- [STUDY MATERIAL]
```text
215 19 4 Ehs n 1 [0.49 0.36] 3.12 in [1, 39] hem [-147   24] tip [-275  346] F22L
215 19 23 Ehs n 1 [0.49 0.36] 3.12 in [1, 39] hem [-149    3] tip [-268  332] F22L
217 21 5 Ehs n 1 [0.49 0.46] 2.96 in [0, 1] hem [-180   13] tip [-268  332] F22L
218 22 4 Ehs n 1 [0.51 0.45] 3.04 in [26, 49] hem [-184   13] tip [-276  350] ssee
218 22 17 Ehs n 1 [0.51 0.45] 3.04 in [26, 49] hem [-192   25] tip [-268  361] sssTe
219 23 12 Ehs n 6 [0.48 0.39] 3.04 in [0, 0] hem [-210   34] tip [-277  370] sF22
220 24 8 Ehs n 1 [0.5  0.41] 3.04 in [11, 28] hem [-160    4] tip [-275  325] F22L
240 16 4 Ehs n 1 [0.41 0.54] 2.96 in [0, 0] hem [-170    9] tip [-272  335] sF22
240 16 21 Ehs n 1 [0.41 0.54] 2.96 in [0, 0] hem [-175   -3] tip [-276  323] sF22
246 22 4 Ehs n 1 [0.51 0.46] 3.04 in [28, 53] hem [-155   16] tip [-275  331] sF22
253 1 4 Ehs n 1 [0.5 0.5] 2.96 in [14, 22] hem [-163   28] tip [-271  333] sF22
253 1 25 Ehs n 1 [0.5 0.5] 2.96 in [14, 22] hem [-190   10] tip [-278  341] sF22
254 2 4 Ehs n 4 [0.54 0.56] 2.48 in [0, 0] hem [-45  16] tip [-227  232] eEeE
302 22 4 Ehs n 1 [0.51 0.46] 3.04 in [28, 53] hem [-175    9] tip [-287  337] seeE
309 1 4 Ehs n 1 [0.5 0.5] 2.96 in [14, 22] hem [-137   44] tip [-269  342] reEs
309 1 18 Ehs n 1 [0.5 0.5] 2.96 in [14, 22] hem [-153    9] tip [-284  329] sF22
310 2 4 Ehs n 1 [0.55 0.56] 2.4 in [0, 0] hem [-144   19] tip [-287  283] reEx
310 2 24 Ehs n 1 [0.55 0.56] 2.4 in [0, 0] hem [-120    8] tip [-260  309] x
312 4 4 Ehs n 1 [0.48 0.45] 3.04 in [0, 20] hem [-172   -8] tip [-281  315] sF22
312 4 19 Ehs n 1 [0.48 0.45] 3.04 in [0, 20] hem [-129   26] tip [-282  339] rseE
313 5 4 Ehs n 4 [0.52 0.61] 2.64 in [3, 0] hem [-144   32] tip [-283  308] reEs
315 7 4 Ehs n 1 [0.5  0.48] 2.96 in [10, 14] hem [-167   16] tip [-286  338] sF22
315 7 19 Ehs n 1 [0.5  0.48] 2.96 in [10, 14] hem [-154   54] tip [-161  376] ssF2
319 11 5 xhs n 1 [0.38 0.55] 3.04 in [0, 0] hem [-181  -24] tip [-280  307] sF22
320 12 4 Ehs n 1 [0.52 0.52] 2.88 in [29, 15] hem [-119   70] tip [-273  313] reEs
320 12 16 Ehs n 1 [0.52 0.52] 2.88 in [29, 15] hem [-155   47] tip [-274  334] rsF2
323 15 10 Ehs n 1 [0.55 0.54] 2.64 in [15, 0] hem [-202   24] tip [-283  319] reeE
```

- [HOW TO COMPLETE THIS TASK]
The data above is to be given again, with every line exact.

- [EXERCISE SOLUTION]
```text
215 19 4 Ehs n 1 [0.49 0.36] 3.12 in [1, 39] hem [-147   24] tip [-275  346] F22L
215 19 23 Ehs n 1 [0.49 0.36] 3.12 in [1, 39] hem [-149    3] tip [-268  332] F22L
217 21 5 Ehs n 1 [0.49 0.46] 2.96 in [0, 1] hem [-180   13] tip [-268  332] F22L
218 22 4 Ehs n 1 [0.51 0.45] 3.04 in [26, 49] hem [-184   13] tip [-276  350] ssee
218 22 17 Ehs n 1 [0.51 0.45] 3.04 in [26, 49] hem [-192   25] tip [-268  361] sssTe
219 23 12 Ehs n 6 [0.48 0.39] 3.04 in [0, 0] hem [-210   34] tip [-277  370] sF22
220 24 8 Ehs n 1 [0.5  0.41] 3.04 in [11, 28] hem [-160    4] tip [-275  325] F22L
240 16 4 Ehs n 1 [0.41 0.54] 2.96 in [0, 0] hem [-170    9] tip [-272  335] sF22
240 16 21 Ehs n 1 [0.41 0.54] 2.96 in [0, 0] hem [-175   -3] tip [-276  323] sF22
246 22 4 Ehs n 1 [0.51 0.46] 3.04 in [28, 53] hem [-155   16] tip [-275  331] sF22
253 1 4 Ehs n 1 [0.5 0.5] 2.96 in [14, 22] hem [-163   28] tip [-271  333] sF22
253 1 25 Ehs n 1 [0.5 0.5] 2.96 in [14, 22] hem [-190   10] tip [-278  341] sF22
254 2 4 Ehs n 4 [0.54 0.56] 2.48 in [0, 0] hem [-45  16] tip [-227  232] eEeE
302 22 4 Ehs n 1 [0.51 0.46] 3.04 in [28, 53] hem [-175    9] tip [-287  337] seeE
309 1 4 Ehs n 1 [0.5 0.5] 2.96 in [14, 22] hem [-137   44] tip [-269  342] reEs
309 1 18 Ehs n 1 [0.5 0.5] 2.96 in [14, 22] hem [-153    9] tip [-284  329] sF22
310 2 4 Ehs n 1 [0.55 0.56] 2.4 in [0, 0] hem [-144   19] tip [-287  283] reEx
310 2 24 Ehs n 1 [0.55 0.56] 2.4 in [0, 0] hem [-120    8] tip [-260  309] x
312 4 4 Ehs n 1 [0.48 0.45] 3.04 in [0, 20] hem [-172   -8] tip [-281  315] sF22
312 4 19 Ehs n 1 [0.48 0.45] 3.04 in [0, 20] hem [-129   26] tip [-282  339] rseE
313 5 4 Ehs n 4 [0.52 0.61] 2.64 in [3, 0] hem [-144   32] tip [-283  308] reEs
315 7 4 Ehs n 1 [0.5  0.48] 2.96 in [10, 14] hem [-167   16] tip [-286  338] sF22
315 7 19 Ehs n 1 [0.5  0.48] 2.96 in [10, 14] hem [-154   54] tip [-161  376] ssF2
319 11 5 xhs n 1 [0.38 0.55] 3.04 in [0, 0] hem [-181  -24] tip [-280  307] sF22
320 12 4 Ehs n 1 [0.52 0.52] 2.88 in [29, 15] hem [-119   70] tip [-273  313] reEs
320 12 16 Ehs n 1 [0.52 0.52] 2.88 in [29, 15] hem [-155   47] tip [-274  334] rsF2
323 15 10 Ehs n 1 [0.55 0.54] 2.64 in [15, 0] hem [-202   24] tip [-283  319] reeE
```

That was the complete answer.